The following Federal Laws have been utilized in recognizing rights for freedom of religion. It is the member's responsibility to educate themselves on federal laws and to know your rights. As well as how to use them correctly when handling conflicts with law enforcement.



  · Conspiracy Against Rights · Religious Freedom Restoration Act · Deprivation of rights under Color of Law · Religious Land Use & Institutionalized Persons Act of 2000 · First Amendment of the Bill of Rights       

Your Rights

WUMANITI ENS MEMBER 

Federal, State and Local Law Enforcement Officers, Mayors, Council persons, Judges, Nursing Home Proprietors, Security Guards, etc. The named bearer of an Wumaniti Earth Native Sanctuary member card has specific rights under the Titles below. Violation of those rights carries penalties as described. We honor you in your efforts to enforce Constitutional Law and offer this in a desire to help you in your responsibilities to do so. Bearers of said cards are not exempt from traffic laws or public behavior laws, but have religious freedom and protection in the religious use and possession of certain Indigenous sacraments including most naturally grown plants including but not restricted to cannabis, hemp and marijuana. Thank you for respecting our rights.    

The Details

  Conspiracy Against Rights Title 18, U.S.C., Section 241 This statute makes it unlawful for two or more persons to conspire to injure, oppress, threaten, or intimidate any person of any state, territory or district in the free exercise or enjoyment of any right or privilege secured to him/her by the Constitution or the laws of the United States, (or because of his/her having exercised the same). It further makes it unlawful for two or more persons to go in disguise on the highway or on the premises of another with the intent to prevent or hinder his/her free exercise or enjoyment of any rights so secured. Punishment varies from a fine or imprisonment of up to ten years, or both; and if death results, or if such acts include kidnapping or an attempt to kidnap, aggravated sexual abuse or an attempt to commit aggravated sexual abuse, or an attempt to kill, shall be fined under this title or imprisoned for any term of years, or for life, or may be sentenced to death.   

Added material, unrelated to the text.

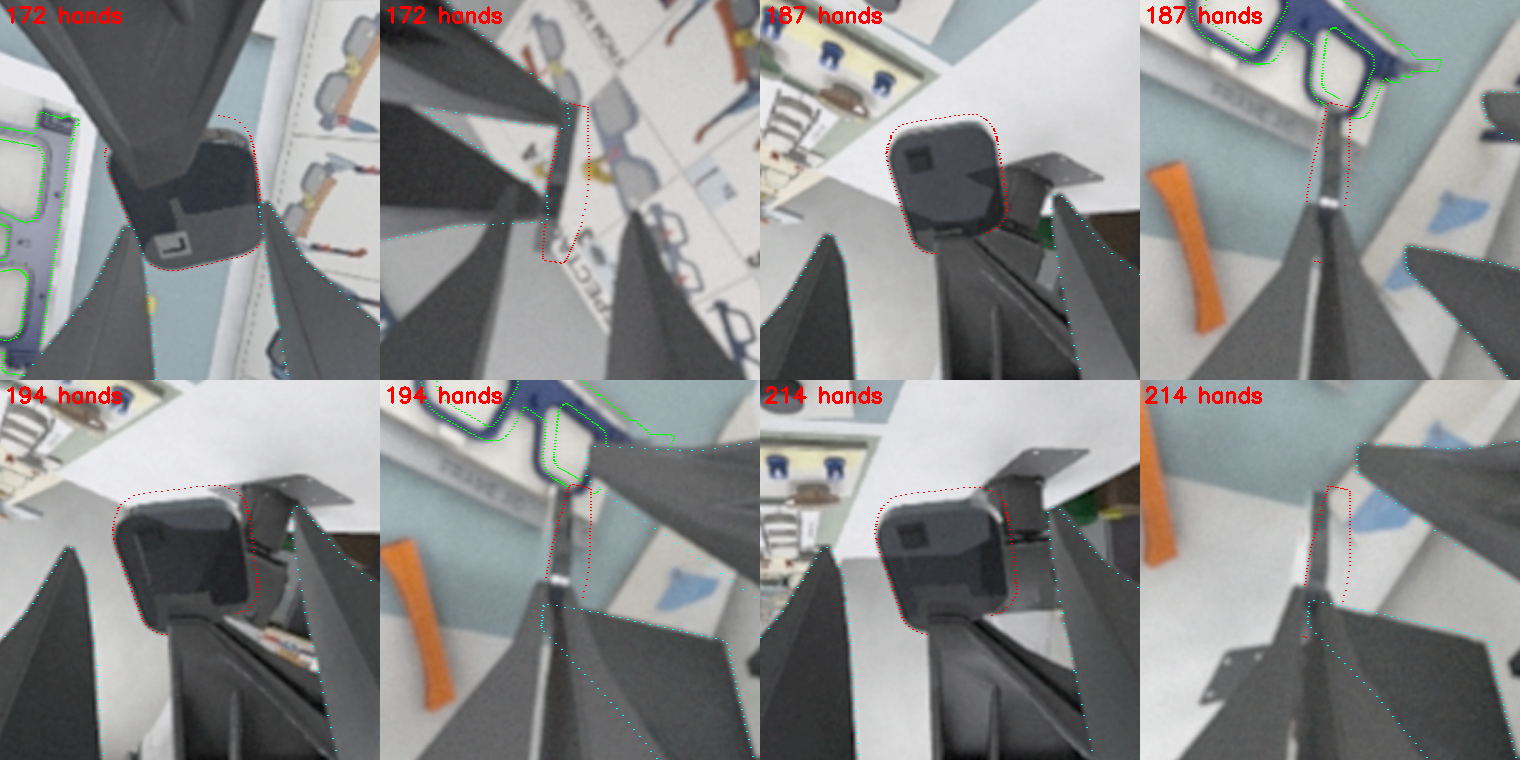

42 U.S. Code Chapter 21B - RELIGIOUS FREEDOM RESTORATION

42 U.S. Code § 2000bb - Congressional findings and declaration of purposes

(a) Findings 

The Congress finds that— (1) the framers of the Constitution, recognizing free exercise of religion as an unalienable right, secured its protection in the First Amendment to the Constitution; (2) laws “neutral” toward religion may burden religious exercise as surely as laws intended to interfere with religious exercise; (3) governments should not substantially burden religious exercise without compelling justification; (4) in Employment Division v. Smith, 494 U.S. 872 (1990) the Supreme Court virtually eliminated the requirement that the government justify burdens on religious exercise imposed by laws neutral toward religion; and (5) the compelling interest test as set forth in prior Federal court rulings is a workable test for striking sensible balances between religious liberty and competing prior governmental interests. (b) Purposes  The purposes of this chapter are— (1) to restore the compelling interest test as set forth in Sherbert v. Verner, 374 U.S. 398 (1963) and Wisconsin v. Yoder, 406 U.S. 205 (1972) and to guarantee its application in all cases where free exercise of religion is substantially burdened; and (2) to provide a claim or defense to persons whose religious exercise is substantially burdened by government. 42 U.S. Code § 2000bb–1 - Free exercise of religion protected 

(a) In general 

Government shall not substantially burden a person’s exercise of religion even if the burden results from a rule of general applicability, except as provided in subsection (b) of this section. (b) Exception  Government may substantially burden a person’s exercise of religion only if it demonstrates that application of the burden to the person— (1) is in furtherance of a compelling governmental interest; and (2) is the least restrictive means of furthering that compelling governmental interest. (c) Judicial relief  A person whose religious exercise has been burdened in violation of this section may assert that violation as a claim or defense in a judicial proceeding and obtain appropriate relief against a government. Standing to assert a claim or defense under this section shall be governed by the general rules of standing under article III of the Constitution. 

42 U.S. Code § 2000bb–2 - Definitions

As used in this chapter—

(1) the term “government” includes a branch, department, agency, instrumentality, and official (or other person acting under color of law) of the United States, or of a covered entity; (2) the term “covered entity” means the District of Columbia, the Commonwealth of Puerto Rico, and each territory and possession of the United States; (3) the term “demonstrates” means meets the burdens of going forward with the evidence and of persuasion; and (4) the term “exercise of religion” means religious exercise, as defined in section 2000cc–5 of this title. 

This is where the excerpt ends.